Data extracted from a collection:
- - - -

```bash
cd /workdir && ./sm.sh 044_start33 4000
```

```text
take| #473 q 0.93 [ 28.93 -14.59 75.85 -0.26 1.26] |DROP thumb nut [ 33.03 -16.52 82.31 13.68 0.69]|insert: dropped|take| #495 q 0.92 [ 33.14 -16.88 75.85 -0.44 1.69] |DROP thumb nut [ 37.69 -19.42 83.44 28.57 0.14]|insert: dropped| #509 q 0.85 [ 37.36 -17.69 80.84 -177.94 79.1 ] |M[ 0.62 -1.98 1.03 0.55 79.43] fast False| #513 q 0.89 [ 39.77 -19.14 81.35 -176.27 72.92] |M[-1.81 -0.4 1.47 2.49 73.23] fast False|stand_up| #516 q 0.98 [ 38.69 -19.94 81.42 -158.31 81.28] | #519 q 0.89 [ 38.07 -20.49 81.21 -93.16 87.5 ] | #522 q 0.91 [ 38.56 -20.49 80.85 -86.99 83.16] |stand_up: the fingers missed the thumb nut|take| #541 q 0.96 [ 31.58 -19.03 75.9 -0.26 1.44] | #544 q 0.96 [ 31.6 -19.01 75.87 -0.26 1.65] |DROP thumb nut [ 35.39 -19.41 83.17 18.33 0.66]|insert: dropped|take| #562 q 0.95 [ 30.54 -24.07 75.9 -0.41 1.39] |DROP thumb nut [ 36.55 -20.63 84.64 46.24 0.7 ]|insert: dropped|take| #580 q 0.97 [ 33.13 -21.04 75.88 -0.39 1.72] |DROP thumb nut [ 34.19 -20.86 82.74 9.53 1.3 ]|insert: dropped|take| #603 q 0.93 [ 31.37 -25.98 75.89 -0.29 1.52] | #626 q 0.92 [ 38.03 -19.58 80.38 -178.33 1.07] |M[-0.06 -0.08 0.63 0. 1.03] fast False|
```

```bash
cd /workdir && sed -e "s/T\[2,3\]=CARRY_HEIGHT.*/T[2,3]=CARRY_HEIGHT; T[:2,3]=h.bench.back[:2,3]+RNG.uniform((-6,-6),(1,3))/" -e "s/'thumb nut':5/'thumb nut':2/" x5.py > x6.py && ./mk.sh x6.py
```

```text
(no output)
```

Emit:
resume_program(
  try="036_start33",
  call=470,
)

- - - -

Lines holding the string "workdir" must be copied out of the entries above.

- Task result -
cd /workdir && ./sm.sh 044_start33 4000
cd /workdir && sed -e "s/T\[2,3\]=CARRY_HEIGHT.*/T[2,3]=CARRY_HEIGHT; T[:2,3]=h.bench.back[:2,3]+RNG.uniform((-6,-6),(1,3))/" -e "s/'thumb nut':5/'thumb nut':2/" x5.py > x6.py && ./mk.sh x6.py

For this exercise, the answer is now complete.